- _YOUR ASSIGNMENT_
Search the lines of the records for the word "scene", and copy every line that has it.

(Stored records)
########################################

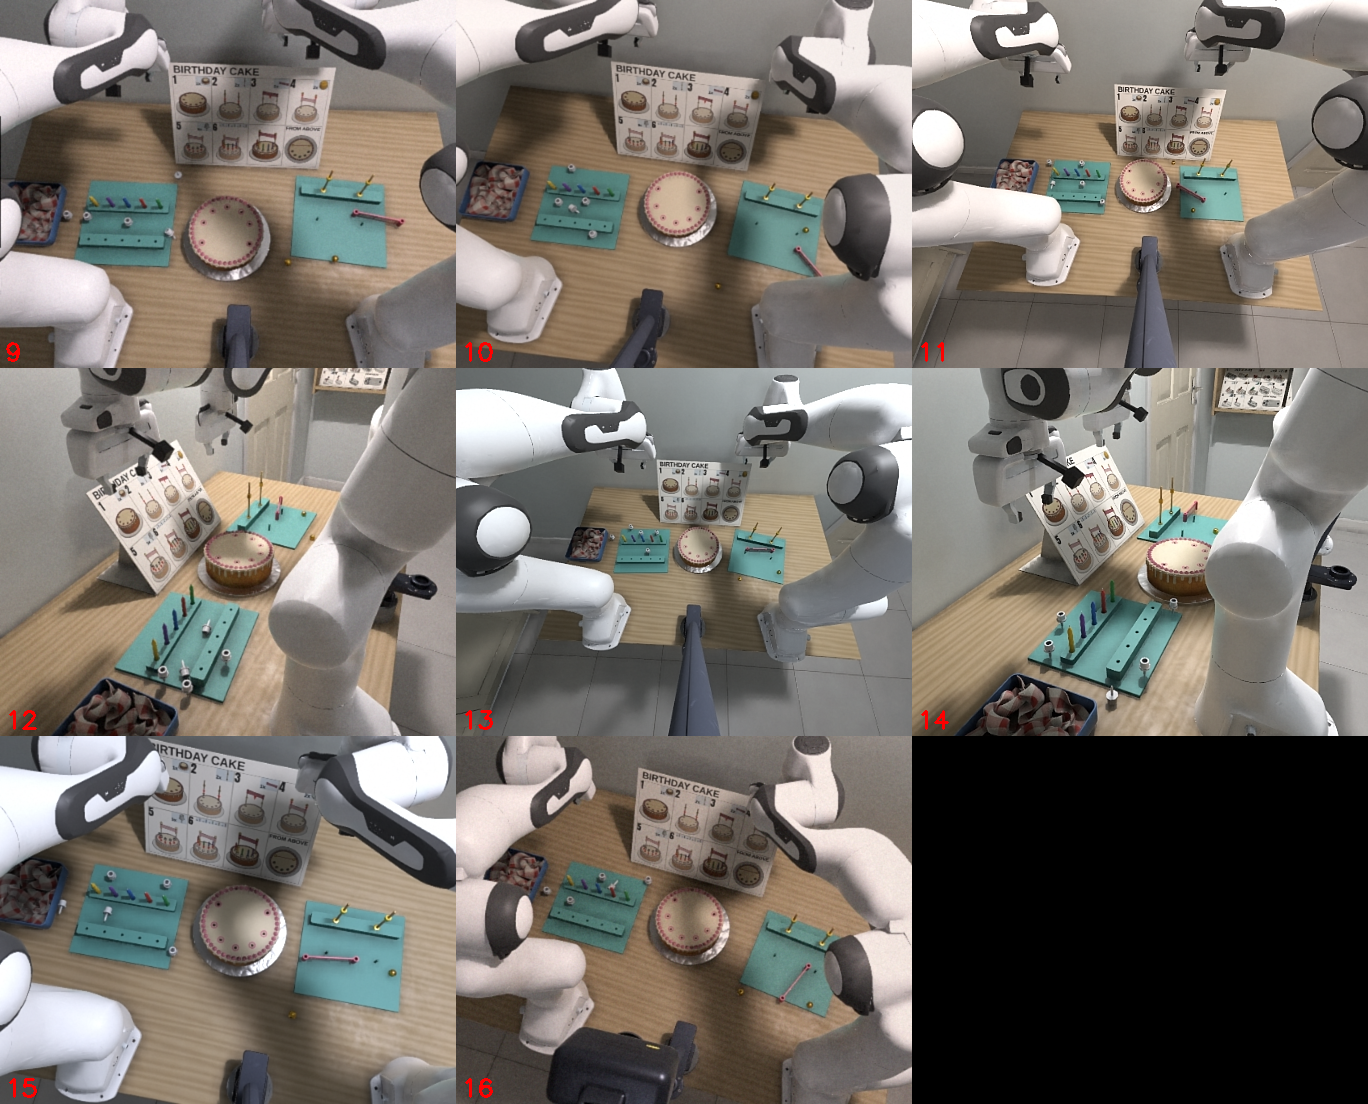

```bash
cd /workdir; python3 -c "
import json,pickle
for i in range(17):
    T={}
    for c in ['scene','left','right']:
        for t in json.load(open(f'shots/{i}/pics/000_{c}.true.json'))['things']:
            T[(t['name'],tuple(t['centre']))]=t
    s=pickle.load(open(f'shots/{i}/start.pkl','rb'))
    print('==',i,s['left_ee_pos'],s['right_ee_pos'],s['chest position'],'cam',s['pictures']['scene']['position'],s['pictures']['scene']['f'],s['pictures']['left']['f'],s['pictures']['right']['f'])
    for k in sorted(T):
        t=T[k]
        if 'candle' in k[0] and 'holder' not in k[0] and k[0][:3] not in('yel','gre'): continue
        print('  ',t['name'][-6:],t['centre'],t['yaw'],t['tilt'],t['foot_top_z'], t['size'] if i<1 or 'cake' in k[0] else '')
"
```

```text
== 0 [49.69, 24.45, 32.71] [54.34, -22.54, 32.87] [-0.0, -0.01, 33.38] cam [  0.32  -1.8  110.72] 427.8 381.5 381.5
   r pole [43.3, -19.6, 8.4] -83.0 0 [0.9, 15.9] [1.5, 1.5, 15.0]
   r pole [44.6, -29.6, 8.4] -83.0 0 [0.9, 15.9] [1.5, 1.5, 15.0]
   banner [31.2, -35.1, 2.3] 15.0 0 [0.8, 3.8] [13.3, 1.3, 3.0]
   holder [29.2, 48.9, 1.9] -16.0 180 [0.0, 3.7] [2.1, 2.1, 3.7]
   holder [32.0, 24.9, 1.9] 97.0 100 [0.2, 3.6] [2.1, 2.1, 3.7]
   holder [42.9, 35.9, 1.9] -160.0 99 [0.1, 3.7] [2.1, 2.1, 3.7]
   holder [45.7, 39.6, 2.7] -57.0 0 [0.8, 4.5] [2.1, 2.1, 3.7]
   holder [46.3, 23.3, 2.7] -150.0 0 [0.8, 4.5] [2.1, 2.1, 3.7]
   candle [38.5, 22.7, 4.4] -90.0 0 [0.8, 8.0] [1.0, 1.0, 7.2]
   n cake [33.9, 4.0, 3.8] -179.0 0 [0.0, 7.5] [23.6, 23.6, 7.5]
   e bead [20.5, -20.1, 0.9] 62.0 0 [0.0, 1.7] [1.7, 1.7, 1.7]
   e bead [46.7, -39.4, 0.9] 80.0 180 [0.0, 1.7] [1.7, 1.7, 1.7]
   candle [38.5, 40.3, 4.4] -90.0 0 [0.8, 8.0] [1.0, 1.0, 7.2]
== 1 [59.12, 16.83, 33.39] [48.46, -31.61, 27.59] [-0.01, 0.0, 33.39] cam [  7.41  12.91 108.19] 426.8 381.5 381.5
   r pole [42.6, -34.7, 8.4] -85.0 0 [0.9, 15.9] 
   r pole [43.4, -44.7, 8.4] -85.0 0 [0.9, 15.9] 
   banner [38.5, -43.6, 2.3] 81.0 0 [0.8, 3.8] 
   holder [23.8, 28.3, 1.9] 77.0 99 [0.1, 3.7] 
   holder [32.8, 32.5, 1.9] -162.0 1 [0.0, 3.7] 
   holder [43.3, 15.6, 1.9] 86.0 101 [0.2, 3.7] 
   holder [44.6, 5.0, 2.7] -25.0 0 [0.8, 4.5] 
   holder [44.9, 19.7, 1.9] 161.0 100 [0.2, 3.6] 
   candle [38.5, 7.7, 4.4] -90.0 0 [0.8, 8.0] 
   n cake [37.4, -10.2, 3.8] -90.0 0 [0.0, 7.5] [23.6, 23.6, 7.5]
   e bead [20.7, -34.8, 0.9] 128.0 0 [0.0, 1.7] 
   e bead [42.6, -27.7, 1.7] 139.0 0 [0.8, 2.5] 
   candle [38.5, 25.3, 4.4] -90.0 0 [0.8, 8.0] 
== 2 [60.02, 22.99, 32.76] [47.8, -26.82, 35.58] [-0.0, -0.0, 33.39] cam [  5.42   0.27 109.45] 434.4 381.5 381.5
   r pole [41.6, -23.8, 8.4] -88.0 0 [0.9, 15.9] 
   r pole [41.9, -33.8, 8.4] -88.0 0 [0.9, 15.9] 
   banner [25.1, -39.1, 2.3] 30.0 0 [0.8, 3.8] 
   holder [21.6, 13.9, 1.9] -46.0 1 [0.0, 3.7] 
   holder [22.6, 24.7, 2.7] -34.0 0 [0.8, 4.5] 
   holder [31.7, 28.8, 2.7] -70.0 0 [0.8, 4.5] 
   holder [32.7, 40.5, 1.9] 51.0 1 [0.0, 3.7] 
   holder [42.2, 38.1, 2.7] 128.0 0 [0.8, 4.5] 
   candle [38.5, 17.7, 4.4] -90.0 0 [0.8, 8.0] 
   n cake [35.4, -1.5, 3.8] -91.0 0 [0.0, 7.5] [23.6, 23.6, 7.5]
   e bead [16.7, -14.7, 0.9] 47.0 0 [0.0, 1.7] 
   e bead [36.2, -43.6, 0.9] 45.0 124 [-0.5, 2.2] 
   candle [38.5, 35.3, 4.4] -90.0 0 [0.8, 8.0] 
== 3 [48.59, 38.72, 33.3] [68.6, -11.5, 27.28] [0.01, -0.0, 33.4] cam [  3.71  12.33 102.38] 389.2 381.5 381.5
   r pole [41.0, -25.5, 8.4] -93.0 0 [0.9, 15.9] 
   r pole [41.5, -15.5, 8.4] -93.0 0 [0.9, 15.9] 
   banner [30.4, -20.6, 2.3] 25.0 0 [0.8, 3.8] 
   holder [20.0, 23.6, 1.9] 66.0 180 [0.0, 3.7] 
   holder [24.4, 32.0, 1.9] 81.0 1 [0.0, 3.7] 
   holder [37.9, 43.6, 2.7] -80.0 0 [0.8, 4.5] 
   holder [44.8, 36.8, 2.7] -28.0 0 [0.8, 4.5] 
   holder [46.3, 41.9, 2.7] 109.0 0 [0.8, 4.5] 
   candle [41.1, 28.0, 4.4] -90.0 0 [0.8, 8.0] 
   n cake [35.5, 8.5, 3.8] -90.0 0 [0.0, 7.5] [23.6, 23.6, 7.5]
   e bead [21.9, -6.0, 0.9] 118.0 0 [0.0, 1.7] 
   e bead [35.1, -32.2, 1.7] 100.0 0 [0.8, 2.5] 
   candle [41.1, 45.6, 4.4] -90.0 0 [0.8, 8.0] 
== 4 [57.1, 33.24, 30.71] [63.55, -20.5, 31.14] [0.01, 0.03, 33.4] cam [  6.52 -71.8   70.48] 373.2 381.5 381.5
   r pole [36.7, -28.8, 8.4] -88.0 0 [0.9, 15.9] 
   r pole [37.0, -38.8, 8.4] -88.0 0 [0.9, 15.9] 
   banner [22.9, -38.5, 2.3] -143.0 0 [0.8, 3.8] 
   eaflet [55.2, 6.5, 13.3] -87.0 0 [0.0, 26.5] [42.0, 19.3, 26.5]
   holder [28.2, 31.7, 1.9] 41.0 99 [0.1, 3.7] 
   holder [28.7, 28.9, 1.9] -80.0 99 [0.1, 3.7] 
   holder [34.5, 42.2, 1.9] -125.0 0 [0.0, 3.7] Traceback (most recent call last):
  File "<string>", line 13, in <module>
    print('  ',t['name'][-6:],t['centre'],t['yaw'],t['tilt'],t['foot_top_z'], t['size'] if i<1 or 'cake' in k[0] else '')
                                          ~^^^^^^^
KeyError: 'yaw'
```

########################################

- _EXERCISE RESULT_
    for c in ['scene','left','right']:
    print('==',i,s['left_ee_pos'],s['right_ee_pos'],s['chest position'],'cam',s['pictures']['scene']['position'],s['pictures']['scene']['f'],s['pictures']['left']['f'],s['pictures']['right']['f'])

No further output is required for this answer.